Arquivo

'Avante': O rabequeiro e o guitarrista

Anos depois de ter abandonado o rock, Siba volta ao estilo em que se iniciou musicalmente e elabora um de seus álbuns mais pessoais

TEXTO Gabriela Alcântara

01 de Janeiro de 2012

Siba

Siba

Foto Divulgação/CIA da Foto

Os riffs de guitarra começam baixos, como se preparassem o ouvinte. E não é por menos: cinco anos após o lançamento de seu último álbum, ainda com a banda Fuloresta, o pernambucano Siba Veloso volta à guitarra e abre a safra de 2012 com o esperado Avante. Produzido por um dos melhores guitarristas do país, o cearense Fernando Catatau, e com a ajuda dos músicos Léo Gervázio (tuba), Samuca Fraga (bateria) e Antônio Loureiro (vibrafone e teclados), o disco é um presente tanto para o músico quanto para o seu público.
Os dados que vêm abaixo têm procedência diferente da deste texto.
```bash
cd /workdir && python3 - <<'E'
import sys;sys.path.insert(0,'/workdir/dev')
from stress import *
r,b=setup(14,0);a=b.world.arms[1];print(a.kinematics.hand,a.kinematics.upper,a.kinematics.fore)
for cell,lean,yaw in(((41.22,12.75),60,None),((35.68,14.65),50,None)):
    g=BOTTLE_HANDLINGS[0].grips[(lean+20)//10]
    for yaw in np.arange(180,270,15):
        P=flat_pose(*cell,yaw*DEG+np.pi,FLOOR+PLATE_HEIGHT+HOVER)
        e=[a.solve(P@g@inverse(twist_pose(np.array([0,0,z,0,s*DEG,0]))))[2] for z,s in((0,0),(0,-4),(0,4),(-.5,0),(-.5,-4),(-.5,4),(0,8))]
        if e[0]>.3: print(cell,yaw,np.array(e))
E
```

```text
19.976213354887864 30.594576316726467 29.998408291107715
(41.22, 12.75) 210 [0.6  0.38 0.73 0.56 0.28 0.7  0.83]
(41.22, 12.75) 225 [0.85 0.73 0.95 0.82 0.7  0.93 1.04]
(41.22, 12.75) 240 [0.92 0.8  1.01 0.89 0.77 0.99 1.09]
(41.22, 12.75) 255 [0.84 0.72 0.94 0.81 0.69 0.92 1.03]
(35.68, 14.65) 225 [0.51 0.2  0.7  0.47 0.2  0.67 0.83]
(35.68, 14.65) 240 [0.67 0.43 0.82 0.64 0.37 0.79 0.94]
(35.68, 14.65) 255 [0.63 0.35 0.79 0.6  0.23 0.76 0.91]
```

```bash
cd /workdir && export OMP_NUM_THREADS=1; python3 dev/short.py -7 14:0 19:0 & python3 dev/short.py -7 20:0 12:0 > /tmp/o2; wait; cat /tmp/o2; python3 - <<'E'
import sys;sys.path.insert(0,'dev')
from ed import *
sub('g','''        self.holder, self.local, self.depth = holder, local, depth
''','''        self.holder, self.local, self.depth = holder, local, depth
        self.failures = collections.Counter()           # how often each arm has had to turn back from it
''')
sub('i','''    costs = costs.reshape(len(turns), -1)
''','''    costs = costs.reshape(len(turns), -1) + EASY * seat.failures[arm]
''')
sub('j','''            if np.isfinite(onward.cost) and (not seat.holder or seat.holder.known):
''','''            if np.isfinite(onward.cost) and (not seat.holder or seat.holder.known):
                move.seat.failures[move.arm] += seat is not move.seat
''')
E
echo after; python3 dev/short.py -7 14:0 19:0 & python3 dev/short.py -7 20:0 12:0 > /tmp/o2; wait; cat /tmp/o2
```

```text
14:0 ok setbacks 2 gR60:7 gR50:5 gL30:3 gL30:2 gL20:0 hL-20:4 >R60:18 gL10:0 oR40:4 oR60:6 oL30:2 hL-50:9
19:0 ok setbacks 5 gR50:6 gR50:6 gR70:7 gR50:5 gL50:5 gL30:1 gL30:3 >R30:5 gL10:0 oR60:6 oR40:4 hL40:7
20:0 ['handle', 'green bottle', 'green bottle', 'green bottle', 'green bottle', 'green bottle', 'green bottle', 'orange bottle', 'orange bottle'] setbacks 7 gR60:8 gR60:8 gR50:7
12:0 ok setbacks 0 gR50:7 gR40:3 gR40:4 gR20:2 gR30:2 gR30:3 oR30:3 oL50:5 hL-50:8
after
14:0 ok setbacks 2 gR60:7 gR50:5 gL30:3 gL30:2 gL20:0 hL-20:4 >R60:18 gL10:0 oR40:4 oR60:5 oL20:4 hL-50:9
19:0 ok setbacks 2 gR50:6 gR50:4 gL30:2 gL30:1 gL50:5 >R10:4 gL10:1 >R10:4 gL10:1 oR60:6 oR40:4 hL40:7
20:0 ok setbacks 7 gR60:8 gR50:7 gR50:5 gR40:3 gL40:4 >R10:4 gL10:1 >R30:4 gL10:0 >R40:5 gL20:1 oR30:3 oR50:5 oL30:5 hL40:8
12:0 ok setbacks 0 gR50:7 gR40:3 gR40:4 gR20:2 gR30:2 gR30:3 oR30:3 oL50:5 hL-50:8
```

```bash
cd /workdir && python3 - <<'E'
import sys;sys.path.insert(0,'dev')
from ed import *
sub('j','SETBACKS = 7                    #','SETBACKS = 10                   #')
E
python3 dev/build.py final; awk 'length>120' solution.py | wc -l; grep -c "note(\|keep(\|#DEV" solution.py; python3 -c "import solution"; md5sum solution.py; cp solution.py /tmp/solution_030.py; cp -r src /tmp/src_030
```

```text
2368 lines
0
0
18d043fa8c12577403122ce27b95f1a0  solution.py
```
Depois de quase 20 anos com seu nome vinculado à tradição da música nordestina, graças às influências do coco, forró e maracatu nos grupos Mestre Ambrósio e Fuloresta do Samba – e ainda projetos como o disco Violas de bronze, com Roberto Corrêa –, Siba volta ao instrumento que o iniciou na música, numa transição que ainda apresenta traços de seu trabalho anterior, no qual tocava rabeca. O preparo, no entanto, foi longo: o processo de composição e gravação foi como uma terapia, segundo o músico, “demorada e conflituosa”. Enquanto voltava à guitarra, Siba contou com a ajuda de Catatau, que, além de produtor, foi também um dos grandes inspiradores do disco, sendo o Método tufo de experiências – da Cidadão Instigado – um dos pontos de partida para Avante.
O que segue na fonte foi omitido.